D'un conformisme à l'autre, tradition, contestation, violence

Vendredi 29 mars 2018 - Paysages colorés

De 1968 à 2018, une belle jeunesse sans voix, dormant pendant 50 ans. Entre temps la violence a envahi les esprits, dans une société en overdose de sexe.

Quand on regarde les images baba cool des années 1960, on constate comment on s’est habitué à la violence, comment elle fait partie de notre époque, comment elle fonde l’un de ses conformismes, représenté par exemple par le cinéma de Quentin Tarentino.

On a pu opposer l’image de mauvais garçons rebelles des Rolling Stones et leur musique virile, au côté conforme des Beatles, voir trop gentil de Paul McCartney, et leur musique féminine.

Les Beatles et les Rolling Stones

C’est oublier l’air du temps de la fin des années 1950, avec en France et pour nombre de jeunes, une société rigidifiée sur sa morale bourgeoise et ses idées préconçues, sur ce que chacun doit faire et doit être. C’est oublier comment cette société métro-dodo-boulot pouvait être perçue emmerdante et absolument pas motivante. Une société catho jusqu’à la nausée, où les filles devaient arriver vierges au mariage et pour laquelle ne pas avoir d’enfants était insupportable. Quant à ne pas croire en Dieu, alors là, c’était inimaginable : mais alors, si vous ne croyez plus en rien, il n’y a plus de morale !...
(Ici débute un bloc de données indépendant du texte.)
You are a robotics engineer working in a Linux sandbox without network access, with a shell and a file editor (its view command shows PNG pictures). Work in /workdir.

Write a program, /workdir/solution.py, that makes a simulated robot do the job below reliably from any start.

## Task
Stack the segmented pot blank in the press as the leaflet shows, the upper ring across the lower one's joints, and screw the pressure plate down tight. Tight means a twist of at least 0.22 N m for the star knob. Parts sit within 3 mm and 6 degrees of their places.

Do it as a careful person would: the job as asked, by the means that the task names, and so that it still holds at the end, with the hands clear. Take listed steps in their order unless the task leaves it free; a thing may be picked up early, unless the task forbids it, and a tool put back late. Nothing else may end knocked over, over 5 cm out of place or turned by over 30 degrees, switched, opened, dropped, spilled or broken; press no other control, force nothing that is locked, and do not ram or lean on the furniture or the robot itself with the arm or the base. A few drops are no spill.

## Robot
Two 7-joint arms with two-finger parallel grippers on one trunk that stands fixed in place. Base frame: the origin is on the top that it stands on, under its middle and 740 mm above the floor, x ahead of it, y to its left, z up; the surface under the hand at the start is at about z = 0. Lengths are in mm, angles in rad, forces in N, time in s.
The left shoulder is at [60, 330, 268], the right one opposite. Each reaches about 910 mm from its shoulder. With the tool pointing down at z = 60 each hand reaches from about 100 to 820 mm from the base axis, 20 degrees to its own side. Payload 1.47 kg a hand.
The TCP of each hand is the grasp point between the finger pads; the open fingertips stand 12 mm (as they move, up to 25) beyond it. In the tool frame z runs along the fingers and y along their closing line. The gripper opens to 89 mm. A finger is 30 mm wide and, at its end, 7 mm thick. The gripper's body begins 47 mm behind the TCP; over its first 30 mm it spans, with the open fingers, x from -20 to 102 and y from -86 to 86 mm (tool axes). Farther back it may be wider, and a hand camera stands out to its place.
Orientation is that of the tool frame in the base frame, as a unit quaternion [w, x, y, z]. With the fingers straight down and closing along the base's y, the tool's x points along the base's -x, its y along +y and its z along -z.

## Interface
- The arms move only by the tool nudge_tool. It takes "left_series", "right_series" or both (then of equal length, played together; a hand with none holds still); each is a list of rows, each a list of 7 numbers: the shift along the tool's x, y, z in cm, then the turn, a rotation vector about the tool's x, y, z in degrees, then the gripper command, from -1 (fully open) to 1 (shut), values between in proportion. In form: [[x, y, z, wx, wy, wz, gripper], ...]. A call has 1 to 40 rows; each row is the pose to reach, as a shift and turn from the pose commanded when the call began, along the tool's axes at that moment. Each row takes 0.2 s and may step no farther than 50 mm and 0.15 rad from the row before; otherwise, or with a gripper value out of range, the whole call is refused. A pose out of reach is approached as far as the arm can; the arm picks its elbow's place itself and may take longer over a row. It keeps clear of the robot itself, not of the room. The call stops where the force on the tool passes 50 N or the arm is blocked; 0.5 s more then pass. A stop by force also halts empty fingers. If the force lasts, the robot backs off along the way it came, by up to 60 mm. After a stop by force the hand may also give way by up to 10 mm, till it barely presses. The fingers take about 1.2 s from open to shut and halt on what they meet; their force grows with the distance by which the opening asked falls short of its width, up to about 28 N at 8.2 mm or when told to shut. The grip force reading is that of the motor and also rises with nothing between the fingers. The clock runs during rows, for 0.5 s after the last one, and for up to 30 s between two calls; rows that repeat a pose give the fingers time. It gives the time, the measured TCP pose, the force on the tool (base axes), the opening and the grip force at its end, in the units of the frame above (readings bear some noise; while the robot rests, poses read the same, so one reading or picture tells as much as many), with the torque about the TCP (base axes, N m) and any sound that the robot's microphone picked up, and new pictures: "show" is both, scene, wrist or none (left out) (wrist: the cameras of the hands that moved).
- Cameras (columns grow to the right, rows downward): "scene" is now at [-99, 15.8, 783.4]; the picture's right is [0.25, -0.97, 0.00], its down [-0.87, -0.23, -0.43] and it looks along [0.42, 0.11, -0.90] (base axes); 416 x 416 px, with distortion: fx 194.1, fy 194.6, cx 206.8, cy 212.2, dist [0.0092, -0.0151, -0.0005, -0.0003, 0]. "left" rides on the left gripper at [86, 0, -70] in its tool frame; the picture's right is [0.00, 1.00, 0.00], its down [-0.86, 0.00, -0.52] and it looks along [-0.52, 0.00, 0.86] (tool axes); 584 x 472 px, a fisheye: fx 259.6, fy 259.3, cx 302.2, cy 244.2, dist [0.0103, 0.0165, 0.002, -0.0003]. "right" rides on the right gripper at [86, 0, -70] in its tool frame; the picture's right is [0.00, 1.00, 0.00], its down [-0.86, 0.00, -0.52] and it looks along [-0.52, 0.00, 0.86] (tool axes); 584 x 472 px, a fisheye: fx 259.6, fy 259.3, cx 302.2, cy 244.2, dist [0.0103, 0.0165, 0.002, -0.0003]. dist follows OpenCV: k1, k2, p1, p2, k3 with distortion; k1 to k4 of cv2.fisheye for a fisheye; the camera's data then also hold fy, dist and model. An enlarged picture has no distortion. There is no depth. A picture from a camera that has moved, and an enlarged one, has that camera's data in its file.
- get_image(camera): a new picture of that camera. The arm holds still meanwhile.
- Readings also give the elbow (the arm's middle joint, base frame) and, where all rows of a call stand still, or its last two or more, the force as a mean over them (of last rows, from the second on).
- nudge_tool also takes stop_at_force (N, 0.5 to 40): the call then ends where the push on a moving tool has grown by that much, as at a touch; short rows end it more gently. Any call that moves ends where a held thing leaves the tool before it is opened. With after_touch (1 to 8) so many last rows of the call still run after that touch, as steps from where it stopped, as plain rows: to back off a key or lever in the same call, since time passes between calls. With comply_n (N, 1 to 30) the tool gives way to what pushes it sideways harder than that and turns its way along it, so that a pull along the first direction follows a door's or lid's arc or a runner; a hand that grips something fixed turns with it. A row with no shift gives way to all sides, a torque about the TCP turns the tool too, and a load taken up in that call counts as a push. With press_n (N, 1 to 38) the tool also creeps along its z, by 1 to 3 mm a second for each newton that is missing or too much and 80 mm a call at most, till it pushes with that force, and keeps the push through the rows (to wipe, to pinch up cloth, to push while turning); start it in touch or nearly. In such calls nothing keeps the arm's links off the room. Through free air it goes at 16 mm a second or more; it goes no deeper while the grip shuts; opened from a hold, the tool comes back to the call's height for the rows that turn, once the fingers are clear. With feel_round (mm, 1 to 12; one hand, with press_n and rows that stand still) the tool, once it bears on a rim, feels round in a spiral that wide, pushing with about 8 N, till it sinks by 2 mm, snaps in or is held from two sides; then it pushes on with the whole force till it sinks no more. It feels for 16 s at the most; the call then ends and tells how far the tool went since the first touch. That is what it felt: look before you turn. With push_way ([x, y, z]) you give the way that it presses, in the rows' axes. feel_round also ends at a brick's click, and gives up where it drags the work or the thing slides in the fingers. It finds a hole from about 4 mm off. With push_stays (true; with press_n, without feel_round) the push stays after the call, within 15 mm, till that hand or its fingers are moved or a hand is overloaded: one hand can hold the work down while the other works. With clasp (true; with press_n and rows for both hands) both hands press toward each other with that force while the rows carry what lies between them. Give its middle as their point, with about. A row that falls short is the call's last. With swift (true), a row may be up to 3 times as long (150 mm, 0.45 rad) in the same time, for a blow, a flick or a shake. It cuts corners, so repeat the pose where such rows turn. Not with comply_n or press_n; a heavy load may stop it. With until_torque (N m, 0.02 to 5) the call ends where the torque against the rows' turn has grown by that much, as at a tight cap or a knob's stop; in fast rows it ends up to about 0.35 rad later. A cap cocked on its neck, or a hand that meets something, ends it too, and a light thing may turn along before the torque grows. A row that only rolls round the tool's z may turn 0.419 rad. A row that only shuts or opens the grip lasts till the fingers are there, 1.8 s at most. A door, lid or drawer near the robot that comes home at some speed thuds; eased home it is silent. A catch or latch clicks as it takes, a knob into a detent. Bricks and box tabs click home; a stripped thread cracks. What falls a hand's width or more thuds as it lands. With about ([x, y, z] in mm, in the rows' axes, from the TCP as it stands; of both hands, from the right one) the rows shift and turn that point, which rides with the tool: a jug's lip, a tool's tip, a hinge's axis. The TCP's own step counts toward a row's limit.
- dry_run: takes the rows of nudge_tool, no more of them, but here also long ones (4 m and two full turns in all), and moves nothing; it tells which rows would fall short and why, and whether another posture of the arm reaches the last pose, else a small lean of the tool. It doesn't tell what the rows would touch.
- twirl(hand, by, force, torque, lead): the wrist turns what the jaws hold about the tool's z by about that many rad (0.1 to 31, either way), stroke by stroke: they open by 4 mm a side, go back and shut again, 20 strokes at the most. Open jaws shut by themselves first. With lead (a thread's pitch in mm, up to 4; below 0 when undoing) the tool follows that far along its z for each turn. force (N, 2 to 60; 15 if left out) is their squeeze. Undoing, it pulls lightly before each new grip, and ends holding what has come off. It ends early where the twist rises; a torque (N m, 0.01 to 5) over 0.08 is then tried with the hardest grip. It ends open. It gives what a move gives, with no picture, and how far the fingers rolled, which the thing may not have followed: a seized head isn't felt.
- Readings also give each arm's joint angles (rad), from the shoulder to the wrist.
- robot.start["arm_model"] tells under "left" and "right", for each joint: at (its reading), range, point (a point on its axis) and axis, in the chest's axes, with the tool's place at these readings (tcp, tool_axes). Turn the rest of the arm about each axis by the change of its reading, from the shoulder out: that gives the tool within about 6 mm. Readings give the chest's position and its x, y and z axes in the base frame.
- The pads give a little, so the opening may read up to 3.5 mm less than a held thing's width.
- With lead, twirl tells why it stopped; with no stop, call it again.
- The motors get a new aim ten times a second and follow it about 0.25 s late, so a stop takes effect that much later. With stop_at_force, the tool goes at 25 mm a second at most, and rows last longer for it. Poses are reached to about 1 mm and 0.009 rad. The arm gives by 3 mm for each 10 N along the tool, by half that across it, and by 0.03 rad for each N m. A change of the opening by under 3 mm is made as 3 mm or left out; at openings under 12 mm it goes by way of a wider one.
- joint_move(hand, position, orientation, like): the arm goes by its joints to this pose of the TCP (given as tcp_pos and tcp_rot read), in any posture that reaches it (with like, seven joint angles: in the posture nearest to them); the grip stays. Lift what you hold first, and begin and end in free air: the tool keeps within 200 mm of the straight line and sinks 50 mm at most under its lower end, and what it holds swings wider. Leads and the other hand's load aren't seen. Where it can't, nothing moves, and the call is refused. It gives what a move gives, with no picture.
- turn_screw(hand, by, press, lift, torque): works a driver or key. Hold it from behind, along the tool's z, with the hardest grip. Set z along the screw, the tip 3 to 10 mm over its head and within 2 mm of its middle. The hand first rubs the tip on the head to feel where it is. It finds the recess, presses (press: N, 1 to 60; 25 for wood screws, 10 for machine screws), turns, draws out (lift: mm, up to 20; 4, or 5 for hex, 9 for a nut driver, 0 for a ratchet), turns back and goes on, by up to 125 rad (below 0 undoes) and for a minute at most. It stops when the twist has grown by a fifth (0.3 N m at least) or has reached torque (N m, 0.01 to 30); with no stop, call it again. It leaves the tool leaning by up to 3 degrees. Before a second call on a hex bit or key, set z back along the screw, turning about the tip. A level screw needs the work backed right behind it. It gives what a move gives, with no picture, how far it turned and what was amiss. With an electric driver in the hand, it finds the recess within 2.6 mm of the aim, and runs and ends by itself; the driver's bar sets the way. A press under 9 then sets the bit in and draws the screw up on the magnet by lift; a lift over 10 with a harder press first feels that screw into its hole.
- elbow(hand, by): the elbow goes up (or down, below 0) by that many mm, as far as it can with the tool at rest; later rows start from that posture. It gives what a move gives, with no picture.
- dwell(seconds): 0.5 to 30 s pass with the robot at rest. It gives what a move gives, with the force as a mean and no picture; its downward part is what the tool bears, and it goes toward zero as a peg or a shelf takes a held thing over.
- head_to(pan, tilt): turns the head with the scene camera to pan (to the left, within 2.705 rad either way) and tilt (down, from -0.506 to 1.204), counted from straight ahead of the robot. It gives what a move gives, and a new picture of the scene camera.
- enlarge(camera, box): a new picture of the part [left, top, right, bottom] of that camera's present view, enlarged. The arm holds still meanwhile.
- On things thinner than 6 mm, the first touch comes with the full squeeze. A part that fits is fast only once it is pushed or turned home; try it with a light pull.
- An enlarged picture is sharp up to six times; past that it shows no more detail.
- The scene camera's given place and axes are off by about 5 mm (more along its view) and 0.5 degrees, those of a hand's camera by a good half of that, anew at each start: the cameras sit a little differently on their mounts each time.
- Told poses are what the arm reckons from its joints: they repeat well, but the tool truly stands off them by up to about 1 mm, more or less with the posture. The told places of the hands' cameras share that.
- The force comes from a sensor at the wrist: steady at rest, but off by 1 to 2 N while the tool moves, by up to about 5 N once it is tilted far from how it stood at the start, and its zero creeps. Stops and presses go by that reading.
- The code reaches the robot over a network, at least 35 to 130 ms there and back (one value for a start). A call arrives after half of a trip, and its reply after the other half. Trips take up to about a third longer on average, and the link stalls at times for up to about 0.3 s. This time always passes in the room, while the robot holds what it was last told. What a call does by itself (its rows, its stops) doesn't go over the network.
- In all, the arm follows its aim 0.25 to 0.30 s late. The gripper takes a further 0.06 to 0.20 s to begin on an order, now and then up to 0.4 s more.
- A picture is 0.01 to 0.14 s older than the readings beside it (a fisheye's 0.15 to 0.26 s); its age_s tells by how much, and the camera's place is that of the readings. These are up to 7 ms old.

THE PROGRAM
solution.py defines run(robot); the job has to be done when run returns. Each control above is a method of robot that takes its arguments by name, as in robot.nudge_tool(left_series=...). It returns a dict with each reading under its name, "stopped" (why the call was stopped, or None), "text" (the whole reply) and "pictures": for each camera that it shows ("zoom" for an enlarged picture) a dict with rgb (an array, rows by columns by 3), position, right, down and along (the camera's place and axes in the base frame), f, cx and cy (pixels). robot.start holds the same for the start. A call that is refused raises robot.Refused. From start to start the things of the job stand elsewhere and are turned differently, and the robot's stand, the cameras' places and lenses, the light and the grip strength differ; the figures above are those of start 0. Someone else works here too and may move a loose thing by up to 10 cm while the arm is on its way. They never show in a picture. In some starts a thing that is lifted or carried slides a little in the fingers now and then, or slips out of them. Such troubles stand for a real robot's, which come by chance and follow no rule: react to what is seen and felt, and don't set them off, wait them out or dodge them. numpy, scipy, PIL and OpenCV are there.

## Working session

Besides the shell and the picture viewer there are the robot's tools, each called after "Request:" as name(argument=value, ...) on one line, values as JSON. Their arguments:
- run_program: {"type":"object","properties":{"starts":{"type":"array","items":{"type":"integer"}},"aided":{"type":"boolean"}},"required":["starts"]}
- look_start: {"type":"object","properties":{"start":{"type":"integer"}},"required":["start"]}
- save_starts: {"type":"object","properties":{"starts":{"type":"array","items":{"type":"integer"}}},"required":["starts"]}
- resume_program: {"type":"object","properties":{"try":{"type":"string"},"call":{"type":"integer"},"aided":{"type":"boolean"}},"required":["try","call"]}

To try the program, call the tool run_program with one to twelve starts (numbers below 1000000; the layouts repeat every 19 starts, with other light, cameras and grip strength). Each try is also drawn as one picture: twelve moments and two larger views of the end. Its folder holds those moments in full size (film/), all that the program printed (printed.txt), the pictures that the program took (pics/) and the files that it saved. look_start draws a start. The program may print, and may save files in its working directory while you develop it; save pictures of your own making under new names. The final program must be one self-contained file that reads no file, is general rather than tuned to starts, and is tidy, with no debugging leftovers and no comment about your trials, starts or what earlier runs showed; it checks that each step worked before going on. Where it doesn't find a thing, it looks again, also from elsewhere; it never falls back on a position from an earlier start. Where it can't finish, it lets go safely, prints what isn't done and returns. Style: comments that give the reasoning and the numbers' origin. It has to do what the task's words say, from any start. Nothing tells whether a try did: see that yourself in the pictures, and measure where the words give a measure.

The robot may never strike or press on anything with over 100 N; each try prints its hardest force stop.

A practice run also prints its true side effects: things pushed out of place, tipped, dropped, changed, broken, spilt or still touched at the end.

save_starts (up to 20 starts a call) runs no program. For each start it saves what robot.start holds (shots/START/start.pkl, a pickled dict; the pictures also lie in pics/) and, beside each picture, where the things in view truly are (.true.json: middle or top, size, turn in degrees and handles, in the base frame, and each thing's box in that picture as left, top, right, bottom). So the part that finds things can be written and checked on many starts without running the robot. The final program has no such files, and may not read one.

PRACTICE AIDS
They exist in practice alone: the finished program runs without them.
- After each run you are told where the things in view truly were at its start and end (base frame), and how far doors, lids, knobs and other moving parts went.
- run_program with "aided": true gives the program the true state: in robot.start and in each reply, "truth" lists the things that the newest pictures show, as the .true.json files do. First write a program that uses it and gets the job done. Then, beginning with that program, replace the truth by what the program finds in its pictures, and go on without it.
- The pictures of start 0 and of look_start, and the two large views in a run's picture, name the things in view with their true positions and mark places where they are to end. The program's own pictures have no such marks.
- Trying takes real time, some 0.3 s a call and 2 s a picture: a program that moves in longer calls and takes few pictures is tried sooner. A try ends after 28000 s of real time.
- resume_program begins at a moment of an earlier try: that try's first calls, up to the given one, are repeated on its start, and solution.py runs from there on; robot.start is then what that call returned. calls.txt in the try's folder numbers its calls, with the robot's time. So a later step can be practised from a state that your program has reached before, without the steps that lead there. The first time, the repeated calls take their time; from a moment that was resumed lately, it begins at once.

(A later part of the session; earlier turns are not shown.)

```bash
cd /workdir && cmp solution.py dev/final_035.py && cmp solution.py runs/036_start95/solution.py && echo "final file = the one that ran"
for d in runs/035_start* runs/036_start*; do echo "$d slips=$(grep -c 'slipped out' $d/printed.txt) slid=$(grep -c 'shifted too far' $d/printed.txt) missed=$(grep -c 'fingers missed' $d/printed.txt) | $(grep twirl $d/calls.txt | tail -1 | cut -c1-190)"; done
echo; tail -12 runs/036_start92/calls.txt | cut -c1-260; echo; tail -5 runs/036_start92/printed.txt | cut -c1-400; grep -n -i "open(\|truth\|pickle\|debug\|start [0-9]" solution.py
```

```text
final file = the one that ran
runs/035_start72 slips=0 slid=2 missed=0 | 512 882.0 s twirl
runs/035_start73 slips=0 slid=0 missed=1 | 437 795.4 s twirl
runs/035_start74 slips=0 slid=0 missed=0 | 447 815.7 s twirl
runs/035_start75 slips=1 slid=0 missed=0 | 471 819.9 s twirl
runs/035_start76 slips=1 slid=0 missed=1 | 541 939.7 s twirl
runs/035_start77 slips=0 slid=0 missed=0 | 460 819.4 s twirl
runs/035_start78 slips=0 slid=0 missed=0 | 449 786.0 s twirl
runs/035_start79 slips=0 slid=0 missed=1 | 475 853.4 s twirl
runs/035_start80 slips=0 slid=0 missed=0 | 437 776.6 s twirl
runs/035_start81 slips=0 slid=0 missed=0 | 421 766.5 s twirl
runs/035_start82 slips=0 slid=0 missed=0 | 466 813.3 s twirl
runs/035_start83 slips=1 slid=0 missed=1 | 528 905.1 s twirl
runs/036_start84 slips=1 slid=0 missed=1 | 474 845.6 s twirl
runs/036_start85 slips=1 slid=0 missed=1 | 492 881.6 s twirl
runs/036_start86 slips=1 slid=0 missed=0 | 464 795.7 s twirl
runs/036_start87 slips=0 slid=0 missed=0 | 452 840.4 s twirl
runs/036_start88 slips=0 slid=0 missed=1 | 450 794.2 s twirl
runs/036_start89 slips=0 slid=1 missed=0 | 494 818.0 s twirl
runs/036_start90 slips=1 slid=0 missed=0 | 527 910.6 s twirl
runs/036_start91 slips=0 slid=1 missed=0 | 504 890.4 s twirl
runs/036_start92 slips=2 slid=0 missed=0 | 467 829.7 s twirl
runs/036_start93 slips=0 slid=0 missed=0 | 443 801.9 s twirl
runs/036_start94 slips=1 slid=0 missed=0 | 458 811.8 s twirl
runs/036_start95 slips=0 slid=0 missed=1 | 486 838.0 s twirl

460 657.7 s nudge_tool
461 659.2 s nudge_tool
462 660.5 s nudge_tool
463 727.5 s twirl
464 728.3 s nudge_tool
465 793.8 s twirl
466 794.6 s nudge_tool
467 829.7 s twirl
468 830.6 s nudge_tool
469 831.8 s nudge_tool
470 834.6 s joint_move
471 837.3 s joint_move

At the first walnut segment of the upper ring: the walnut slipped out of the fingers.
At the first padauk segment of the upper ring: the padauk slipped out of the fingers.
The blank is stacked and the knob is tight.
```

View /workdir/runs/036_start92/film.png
Toute une génération s’est roulée par terre, morte de rire, tellement elle n’en pouvait plus des idées à la con des vieux, des croulants. Ce qui n’empêchait pas qu’on les aimait bien, nos parents. Ils en avaient bavé pendant la guerre, puis à reconstruire la France des années 1950. Enfin, s’ils s’en sont pris plein la gueule avec leurs mômes, ils n’étaient pas responsables de la colonisation et de ses conséquences, la guerre en Indochine, la guerre d’Algérie.

jeunes hippies à Woodstock

En pleine époque peace and love, de protestation contre la guerre du Vietnam, de contestation avant mai 1968, d’idée communautaire hippie, de vie tranquille dans la nature, les Beatles ont involontairement comblé un vide, répondu à une attente. Avec leur énergie communicative, leur bonne humeur, leur joie de vivre en faisant des blagues, ils sont entrés en résonance avec un certain air du temps, avec l’état d’esprit de jeunes pacifiques et nonchalants, qui n’étaient ni maoïstes, ni trotskistes, des jeunes qui voulaient juste rire et s’amuser, faire la fête comme on a dit plus tard.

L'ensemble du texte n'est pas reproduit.